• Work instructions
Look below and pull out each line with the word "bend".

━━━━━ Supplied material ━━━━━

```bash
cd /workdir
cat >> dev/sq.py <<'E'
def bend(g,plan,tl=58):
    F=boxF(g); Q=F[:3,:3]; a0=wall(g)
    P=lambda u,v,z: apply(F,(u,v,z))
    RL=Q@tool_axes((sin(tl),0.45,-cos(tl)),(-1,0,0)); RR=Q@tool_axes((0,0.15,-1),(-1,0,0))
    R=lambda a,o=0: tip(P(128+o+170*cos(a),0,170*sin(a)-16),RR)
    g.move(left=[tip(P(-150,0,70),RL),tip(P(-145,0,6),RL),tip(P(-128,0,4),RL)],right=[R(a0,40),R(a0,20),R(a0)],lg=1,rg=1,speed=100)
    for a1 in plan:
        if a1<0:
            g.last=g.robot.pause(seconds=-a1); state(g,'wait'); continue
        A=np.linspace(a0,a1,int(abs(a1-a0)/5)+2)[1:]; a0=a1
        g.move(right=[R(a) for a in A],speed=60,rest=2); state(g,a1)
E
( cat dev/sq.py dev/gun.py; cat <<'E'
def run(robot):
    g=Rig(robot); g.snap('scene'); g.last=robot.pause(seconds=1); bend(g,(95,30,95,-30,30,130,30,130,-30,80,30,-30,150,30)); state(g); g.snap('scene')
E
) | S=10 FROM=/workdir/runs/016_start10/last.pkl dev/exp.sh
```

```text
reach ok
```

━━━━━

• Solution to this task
def bend(g,plan,tl=58):
    g=Rig(robot); g.snap('scene'); g.last=robot.pause(seconds=1); bend(g,(95,30,95,-30,30,130,30,130,-30,80,30,-30,150,30)); state(g); g.snap('scene')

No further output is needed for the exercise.